O desassossego e a
invenção nos (in)visíveis
Essa trapaça salutar, essa esquiva, esse logro
magnífico que permite ouvir a língua fora do poder, no esplendor de uma
revolução permanente da linguagem, eu a chamo, quanto a mim: literatura.
Roland Barthes
nas paredes
em despudor
de silêncio
a litania do
invisível
no cio do
limo
a sinfonia
do mofo
lavra
o
segredo
da
rachadura
É nas trincheiras da arte poética do cotidiano que encontraremos novos signos
de resistência estética para a poesia. Prova disso é o livro de estreia de
Carlos Orfeu, “(in)visíveis cotidianos”, que se desdobra páginas-corpo-poemas
em múltiplos olhares que atentam para os “pequenos nadas”, expressão tão bem
criada por Michel Maffesoli. Não foi à toa que a leitura das cenas cotidianas,
dos frames que o poeta nos apresenta em versos densos e concisos, me levou a
dialogar com lugares que refletem a relação entre o poder e o cotidiano, assim
como também me fez pensar na relação do homem comum com o invisível
corriqueiro.
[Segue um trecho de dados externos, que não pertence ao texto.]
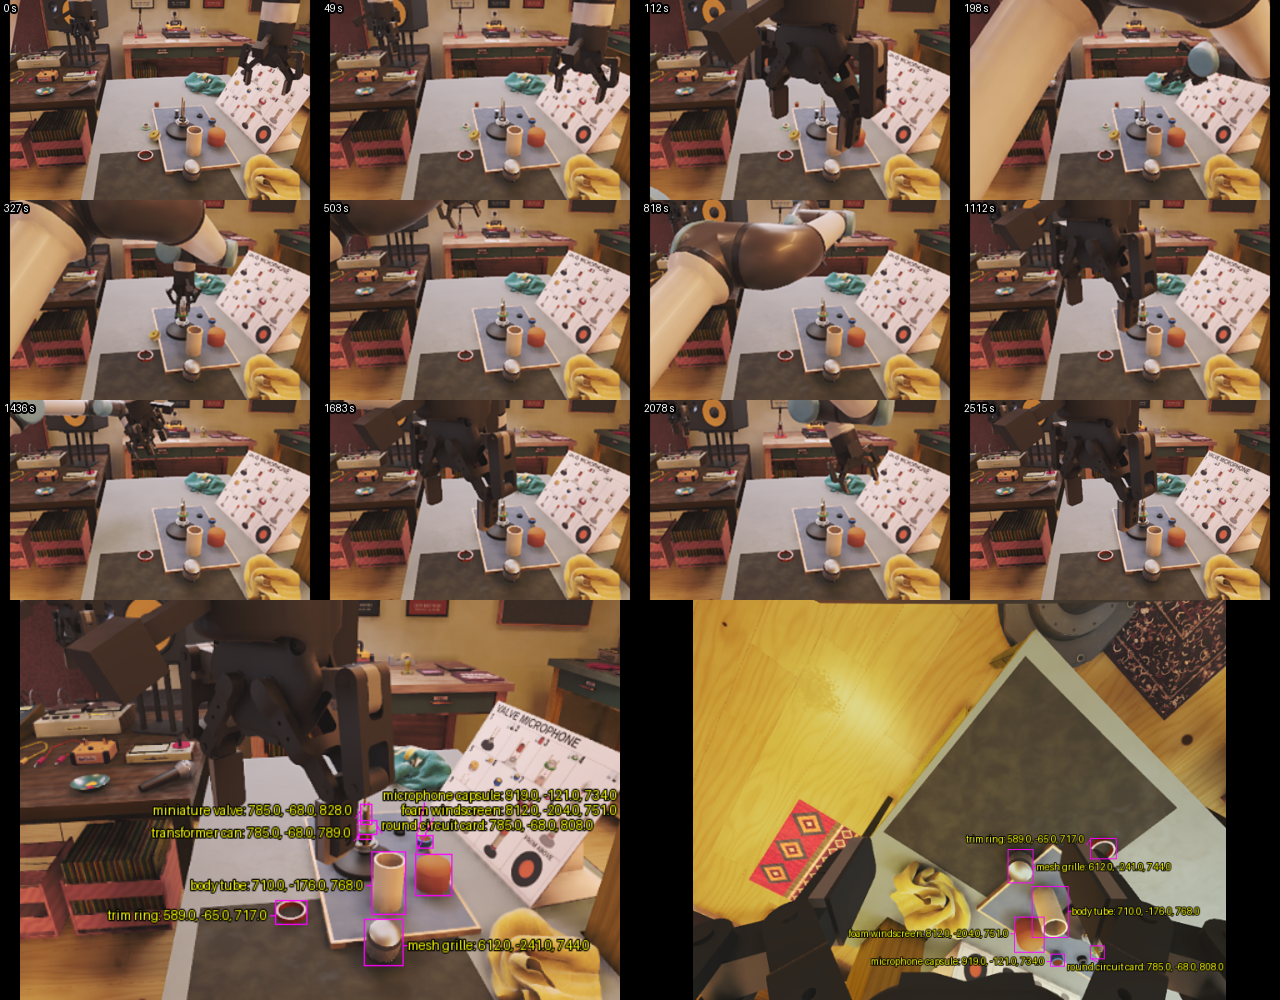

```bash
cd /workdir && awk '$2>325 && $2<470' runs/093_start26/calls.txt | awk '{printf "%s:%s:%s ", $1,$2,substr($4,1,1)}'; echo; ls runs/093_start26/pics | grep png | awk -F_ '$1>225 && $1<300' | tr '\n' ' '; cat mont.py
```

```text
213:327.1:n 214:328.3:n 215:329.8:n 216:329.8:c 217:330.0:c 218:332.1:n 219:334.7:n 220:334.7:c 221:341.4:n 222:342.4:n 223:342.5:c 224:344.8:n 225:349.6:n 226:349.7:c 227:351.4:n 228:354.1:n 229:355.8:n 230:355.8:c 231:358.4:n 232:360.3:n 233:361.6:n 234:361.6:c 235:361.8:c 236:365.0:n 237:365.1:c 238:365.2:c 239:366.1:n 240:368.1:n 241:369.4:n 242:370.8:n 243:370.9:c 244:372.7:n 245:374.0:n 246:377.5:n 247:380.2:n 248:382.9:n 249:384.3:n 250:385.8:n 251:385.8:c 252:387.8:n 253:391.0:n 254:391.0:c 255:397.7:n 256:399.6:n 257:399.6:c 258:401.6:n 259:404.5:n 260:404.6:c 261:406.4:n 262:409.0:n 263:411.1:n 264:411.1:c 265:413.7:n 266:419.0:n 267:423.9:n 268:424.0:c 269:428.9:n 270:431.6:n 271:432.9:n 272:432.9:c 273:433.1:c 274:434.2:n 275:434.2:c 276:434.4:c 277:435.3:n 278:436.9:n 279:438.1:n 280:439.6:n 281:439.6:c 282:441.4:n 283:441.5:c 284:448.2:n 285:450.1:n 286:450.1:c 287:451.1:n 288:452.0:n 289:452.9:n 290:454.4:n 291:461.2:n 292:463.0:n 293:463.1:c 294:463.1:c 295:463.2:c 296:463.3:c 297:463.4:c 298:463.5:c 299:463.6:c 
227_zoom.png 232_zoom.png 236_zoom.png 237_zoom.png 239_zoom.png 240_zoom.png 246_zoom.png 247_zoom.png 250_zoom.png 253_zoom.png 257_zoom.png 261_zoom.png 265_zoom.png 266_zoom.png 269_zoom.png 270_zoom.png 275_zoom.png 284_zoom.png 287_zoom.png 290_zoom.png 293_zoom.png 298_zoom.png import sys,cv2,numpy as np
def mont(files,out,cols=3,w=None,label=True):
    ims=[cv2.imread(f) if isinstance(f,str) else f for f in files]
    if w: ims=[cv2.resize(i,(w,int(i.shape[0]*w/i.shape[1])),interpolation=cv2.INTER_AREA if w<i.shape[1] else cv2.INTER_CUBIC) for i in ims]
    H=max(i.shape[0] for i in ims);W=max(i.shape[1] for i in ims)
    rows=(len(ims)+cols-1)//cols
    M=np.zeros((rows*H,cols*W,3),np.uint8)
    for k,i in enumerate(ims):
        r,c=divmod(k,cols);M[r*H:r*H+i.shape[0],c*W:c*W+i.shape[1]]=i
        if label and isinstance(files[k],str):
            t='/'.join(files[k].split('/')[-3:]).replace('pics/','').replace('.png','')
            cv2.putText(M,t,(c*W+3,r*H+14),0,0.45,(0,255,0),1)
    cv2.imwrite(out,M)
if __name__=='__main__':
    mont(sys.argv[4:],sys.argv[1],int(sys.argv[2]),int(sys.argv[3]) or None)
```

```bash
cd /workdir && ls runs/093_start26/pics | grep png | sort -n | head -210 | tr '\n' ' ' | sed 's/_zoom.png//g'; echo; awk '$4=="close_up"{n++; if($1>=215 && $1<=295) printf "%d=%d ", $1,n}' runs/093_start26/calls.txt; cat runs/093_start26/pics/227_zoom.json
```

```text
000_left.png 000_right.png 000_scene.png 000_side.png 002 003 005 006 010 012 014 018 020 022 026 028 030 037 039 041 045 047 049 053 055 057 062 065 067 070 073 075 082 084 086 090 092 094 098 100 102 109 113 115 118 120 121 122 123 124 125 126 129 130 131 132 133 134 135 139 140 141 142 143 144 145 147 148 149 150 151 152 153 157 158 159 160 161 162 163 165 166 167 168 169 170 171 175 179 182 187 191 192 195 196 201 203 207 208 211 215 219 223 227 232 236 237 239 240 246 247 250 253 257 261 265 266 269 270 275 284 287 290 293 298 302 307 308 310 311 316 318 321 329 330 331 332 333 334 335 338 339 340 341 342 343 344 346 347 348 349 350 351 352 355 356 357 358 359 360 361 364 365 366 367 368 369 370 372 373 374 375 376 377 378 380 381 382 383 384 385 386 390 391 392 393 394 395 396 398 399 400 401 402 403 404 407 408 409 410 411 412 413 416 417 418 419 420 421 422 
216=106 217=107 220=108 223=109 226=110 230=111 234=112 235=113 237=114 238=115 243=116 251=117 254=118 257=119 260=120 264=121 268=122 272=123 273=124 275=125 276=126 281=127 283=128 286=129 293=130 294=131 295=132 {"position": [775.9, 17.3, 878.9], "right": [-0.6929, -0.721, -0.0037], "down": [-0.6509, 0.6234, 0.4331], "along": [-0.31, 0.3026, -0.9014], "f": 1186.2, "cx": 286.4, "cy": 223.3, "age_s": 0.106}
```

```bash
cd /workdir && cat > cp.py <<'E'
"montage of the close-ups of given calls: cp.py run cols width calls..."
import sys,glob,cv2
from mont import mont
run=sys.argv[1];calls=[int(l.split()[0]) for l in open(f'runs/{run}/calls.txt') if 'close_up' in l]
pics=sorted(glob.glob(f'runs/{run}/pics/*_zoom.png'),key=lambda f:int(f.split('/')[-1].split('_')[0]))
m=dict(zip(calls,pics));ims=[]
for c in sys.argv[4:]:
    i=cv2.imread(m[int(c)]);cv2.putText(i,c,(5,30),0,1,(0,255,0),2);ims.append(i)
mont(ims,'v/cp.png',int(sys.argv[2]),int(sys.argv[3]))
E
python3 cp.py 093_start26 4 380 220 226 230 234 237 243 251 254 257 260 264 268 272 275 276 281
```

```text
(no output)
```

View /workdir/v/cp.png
São reflexões que me fazem dialogar com a sociologia, a história,
a história dos oprimidos, dos excluídos. Por isso, na leitura de “(in)visíveis
cotidianos” não é simples apartar do aspecto crítico e literário da leitura o
aspecto sociológico que há na cotidianidade. São poemas sobre o “tempo
presente”, sobre a rotina, os pedaços do mundo, os vestígios da vida, os
fragmentos que se amontoam como cruzes, estradas, corpos, urgências perfiladas
por uma faixa humana também esquecida, abandonada, in-visibilizada. E intuo que
na voz do poeta há também outros ditos no desvão das imagens – como
palimpsestos, um volume sempre por-vir, uma nova urdidura entre a palavra e a
espera.
Há no livro um mundo imagético a ser desvendado
pelos leitores, há um convite que leva o olhar a funcionar como pausa.
no cio do limo
Carlos Orfeu parte do instante para o eterno como
se parasse o tempo, o mantivesse em suspenso, e transformasse aquele momento
num vórtice que une o todo.
Assim os poemas se conectam num livro-corpo que é
também devir. E ler os (in)visíveis é aguçar os sentidos, conhecer as camadas
para ouvir “a sinfonia”.
a lâmina ceifando a vida
em seivas
Feito a ninfa Eco - repito “seivas” e vou dedilhando as imagens que o poeta me
apresenta. Na minha andarilhagem corro o risco da errância, e dialogo com mais
imagens do cotidiano, as de Manuel Bandeira, Mário Quintana, Maria Helena
Latini, Líria Porto e outros que me fizeram debruçar o corpo e a alma, todos os
sentidos expandidos, para a importância desses significantes, numa outra
dinâmica com este cotidiano. Carlos Orfeu chega para compor este painel de
poetas e se une aos que ousaram dizer muito com menos, ver muito onde se vê
menos, ser bastante sem desprezar esse menos. Porque há nesta arte - uma punção
de vida, uma potência na vivência com “os pequenos nadas” e que precisa ser
desvelada a partir de uma outra recepção, a que não exclui as aventuras e
as delicadezas do habitual - no seu trágico e belo, seja na voz, no silêncio.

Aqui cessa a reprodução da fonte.